Patrick English '15

Since graduating from Hamilton in 2015, my career has had its share of twists and turns. I thought I had some semblance of a career plan at graduation, but I don’t think I could have ever anticipated my current role as a digital site lead at MLB Network.

Ever since I can remember, I’ve been a fan of sports. One of my earliest childhood memories was my grandfather taking me to my first Red Sox game at Fenway Park. It was amazing to take it all in: my first Fenway Frank, the roar of the crowd, and the thrill of each pitch. 

As a sports fan, everything that goes into a game broadcast has always been fascinating to me. From an early age, I knew I wanted to take a peek behind the curtain to experience the art of editing a highlight, writing an article, or calling play-by-play for a game. I find all of these things fascinating as they can really enhance the fan experience. 

Not unlike a lot of freshmen, I thought I had it all figured out when I got to Hamilton. I had chosen the school for its great reputation for writing and hoped it would give me a chance to really hone and nurture that skill as I got ready for journalism school. After journalism school, the dream was to join Bill Simmons’ Grantland as an NFL writer right after graduating.

I threw myself into this dream while at Hamilton. I edited the opinion section of the Spectator, provided color commentary for the Hamilton basketball teams, and minored in Hispanic studies to improve my Spanish. I also was an athlete myself, competing on the men’s rowing team all four years at Hamilton.

I learned pretty early into my senior year that my career would not have a linear trajectory. Creative careers in media do not always have formal professional schooling like medical and legal professions. And the ever-changing way that people consume media in the 21st century has opened up lots of new and different opportunities.

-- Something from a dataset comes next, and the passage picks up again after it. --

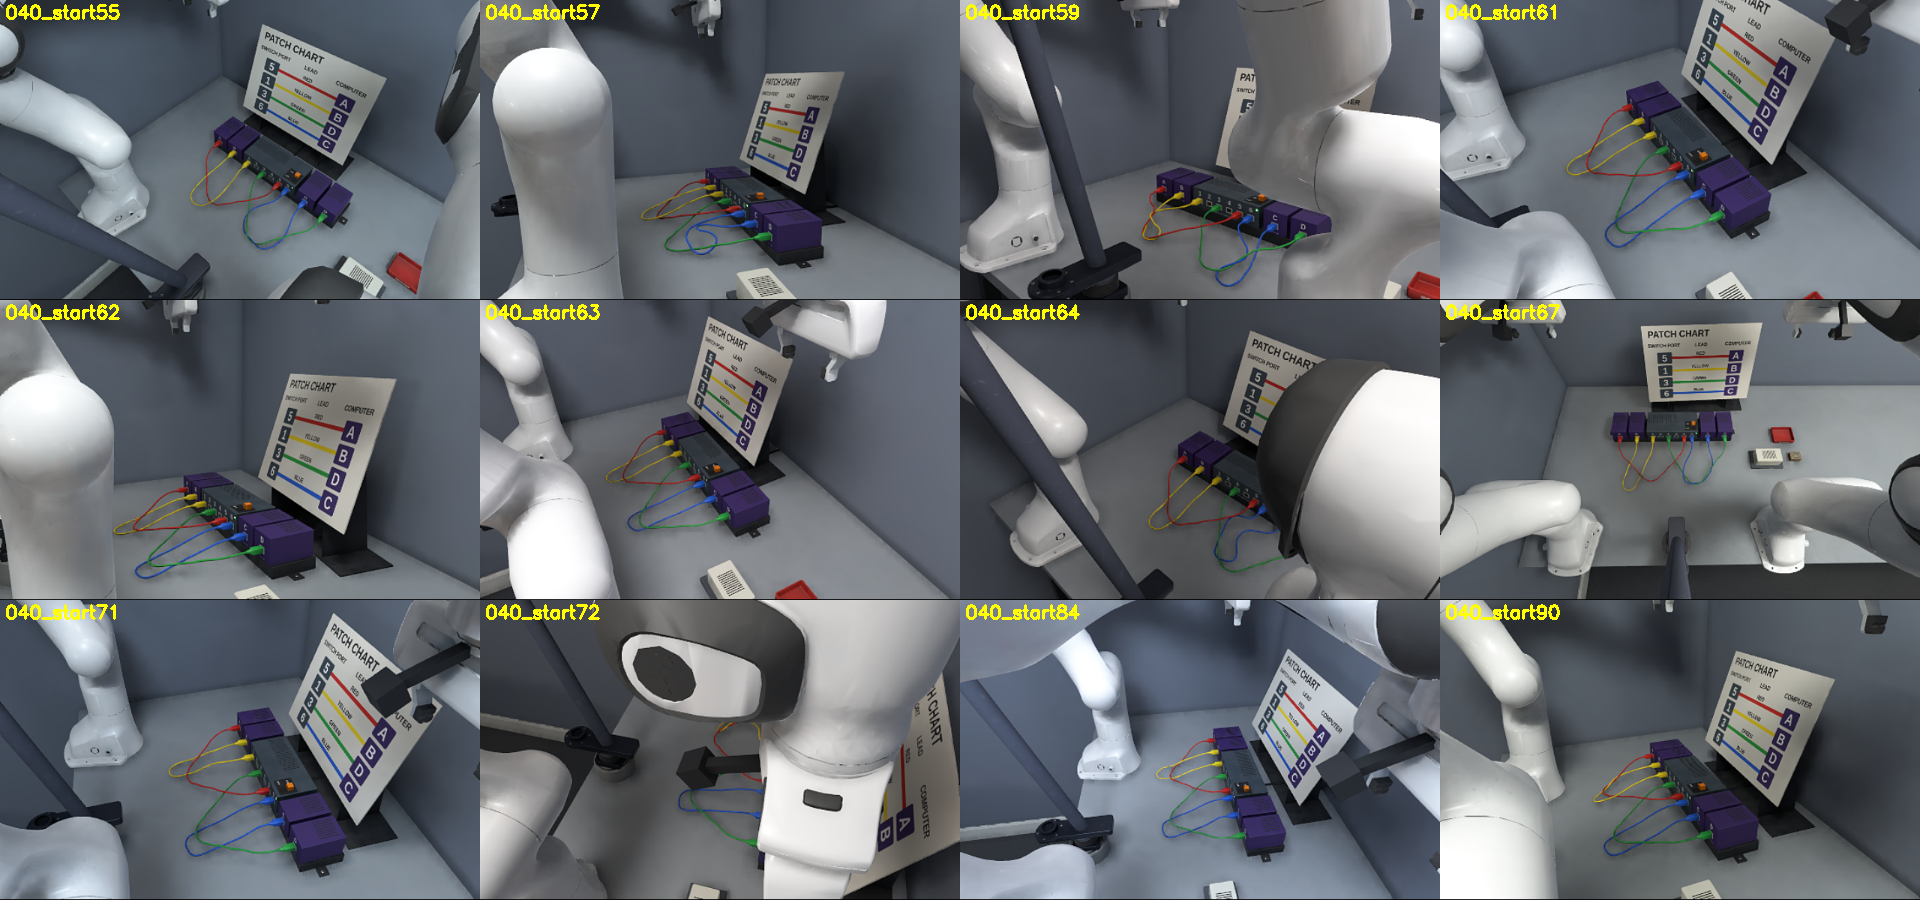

Around January of my senior year, I made a snap decision to join Barbara Britt-Hysell and 11 other seniors in a Teaching English to Speakers of Other Languages seminar. I decided that I didn’t necessarily need to start my sports writing career right away. It was OK to take a step back and do something I might never get a chance to do again, to live and teach abroad in Madrid, Spain.

By October, I was living in an apartment in Southern Madrid, teaching at a public school, and writing freelance articles on my favorite soccer team, Atletico Madrid. I loved my time in Madrid but I never quite had the same passion for teaching as sports media. After 11/2 years in Spain, I started to think about moving back to the U.S. 

Having only visited New York City a handful of times and from Richmond, Virginia, I didn’t always imagine myself living in such a big city. However, I soon realized that most of the opportunities I was looking at were in New York City. With several of my Hamilton friends already in New York, I figured it would make sense to move there, teach English, and see if I could break into sports media.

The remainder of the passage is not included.